I am told there are close to 100 muscles controlling our facial expressions.   The permutation of these muscles, either as group or individually, is astronomical.  We need not understand fully which muscles are involved, and yet we definitely know when someone is pissed at us.  The same is true with Xieyi paintings.  Wherein the parameter for being "expressive" is obscure, the observer holds the dictum " I  know it when I see it".

Painting is an expression, our way of communicating with an observer and we all want to be understood.    Our innate fear of failure (to communicate)  makes us afraid to let go of whatever we are able to cling onto, somewhat similar to people in abusive relationships.    Our faithfulness to rote learning and emulating often rob us of spontaneity.  We try hard to be perfect and take solace in mimicking the shape rather than the spirit of the brushstrokes, and there is nothing Xieyi about our work.  This is the shackle that I try to be rid of.

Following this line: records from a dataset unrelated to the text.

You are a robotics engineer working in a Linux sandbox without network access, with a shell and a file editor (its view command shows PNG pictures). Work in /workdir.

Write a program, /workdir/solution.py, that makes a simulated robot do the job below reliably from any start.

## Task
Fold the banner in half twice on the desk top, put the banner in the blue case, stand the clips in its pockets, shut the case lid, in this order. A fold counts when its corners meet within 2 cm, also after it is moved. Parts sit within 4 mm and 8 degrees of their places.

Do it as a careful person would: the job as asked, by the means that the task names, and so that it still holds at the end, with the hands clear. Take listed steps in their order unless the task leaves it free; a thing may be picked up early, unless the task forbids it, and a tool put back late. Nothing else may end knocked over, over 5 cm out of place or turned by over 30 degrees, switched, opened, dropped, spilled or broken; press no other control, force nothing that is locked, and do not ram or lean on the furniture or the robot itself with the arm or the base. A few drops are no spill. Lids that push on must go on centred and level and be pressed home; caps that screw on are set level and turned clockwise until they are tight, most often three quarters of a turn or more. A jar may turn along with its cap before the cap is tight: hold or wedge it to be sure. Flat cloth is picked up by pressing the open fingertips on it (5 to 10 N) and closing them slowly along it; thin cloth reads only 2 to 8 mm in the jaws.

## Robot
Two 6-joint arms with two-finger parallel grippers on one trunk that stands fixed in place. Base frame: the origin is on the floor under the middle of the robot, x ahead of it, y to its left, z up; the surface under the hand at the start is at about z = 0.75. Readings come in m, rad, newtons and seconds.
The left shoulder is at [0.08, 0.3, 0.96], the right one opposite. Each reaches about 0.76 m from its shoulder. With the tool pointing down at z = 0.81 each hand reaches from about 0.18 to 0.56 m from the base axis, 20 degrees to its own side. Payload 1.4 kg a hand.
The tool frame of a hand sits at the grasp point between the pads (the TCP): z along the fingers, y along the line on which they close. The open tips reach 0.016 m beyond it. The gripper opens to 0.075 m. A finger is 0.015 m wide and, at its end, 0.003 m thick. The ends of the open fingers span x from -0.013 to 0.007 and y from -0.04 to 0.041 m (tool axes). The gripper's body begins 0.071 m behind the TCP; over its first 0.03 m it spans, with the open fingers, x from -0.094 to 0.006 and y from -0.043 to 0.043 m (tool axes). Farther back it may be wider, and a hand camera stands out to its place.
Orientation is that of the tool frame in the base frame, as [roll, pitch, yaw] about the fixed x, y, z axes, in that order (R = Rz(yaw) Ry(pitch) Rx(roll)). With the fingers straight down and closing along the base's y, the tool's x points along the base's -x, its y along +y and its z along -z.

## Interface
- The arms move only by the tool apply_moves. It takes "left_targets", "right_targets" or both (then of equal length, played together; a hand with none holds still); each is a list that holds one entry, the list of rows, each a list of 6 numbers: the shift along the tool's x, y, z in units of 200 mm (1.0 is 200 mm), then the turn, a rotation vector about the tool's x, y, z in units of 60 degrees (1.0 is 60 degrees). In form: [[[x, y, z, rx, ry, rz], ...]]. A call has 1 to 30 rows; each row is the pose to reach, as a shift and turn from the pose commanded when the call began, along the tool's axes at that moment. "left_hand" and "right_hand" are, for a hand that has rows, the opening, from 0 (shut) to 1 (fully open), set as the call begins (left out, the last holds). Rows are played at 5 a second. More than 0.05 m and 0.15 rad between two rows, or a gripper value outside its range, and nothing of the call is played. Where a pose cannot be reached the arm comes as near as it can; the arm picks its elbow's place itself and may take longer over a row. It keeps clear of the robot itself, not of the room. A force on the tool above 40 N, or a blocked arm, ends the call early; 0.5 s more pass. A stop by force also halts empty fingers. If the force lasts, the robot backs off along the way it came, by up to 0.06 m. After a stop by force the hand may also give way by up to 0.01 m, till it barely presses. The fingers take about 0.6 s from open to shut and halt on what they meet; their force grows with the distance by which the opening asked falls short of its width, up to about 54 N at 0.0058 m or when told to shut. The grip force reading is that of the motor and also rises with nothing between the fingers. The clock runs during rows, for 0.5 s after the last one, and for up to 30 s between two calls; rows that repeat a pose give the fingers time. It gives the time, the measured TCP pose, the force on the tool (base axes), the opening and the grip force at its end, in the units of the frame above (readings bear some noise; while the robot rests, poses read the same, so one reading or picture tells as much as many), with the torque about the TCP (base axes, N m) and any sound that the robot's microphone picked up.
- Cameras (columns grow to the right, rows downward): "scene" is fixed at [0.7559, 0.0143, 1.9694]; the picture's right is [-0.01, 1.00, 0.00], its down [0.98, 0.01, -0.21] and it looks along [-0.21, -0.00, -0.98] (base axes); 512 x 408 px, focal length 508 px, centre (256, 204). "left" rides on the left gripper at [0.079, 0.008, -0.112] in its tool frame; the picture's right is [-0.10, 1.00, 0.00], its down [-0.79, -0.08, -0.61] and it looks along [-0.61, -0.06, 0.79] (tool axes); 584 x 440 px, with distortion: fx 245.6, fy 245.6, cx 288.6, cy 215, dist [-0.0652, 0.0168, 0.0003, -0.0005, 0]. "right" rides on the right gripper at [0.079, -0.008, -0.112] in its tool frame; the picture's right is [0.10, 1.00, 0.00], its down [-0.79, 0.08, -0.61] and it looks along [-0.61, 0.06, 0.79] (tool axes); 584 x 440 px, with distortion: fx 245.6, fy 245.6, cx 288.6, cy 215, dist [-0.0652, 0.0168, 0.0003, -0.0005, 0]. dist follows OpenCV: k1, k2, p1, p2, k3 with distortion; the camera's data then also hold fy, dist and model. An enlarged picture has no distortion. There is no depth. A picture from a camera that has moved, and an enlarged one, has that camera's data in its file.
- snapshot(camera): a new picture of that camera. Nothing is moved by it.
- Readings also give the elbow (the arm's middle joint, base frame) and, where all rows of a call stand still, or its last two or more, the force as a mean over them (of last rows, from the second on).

The same painting done with expressive brush strokes.


An honest account of a dragonfly.


Same dragonfly done with  expressiveness...... a little more Xieyi.



A good brush stroke is comparable to good bowing on a string instrument.  When I watch Itzhak Perlman or Yo Yo Ma perform and see them using full bows from tip to frog with their eyes closed, I often wonder how much of that is from muscle memory (rote) and how much is from sensing  the
interplay between the string and the horsehair,  and using these full breaths  to complete their musical sentences.   Their cues on the stroke is no longer visual, but tactile.  In calligraphy equivalence, we say a stroke is "delivered".

 Xieyi does not mean an awkward semblance, but a genuine love-making between a brush and paper.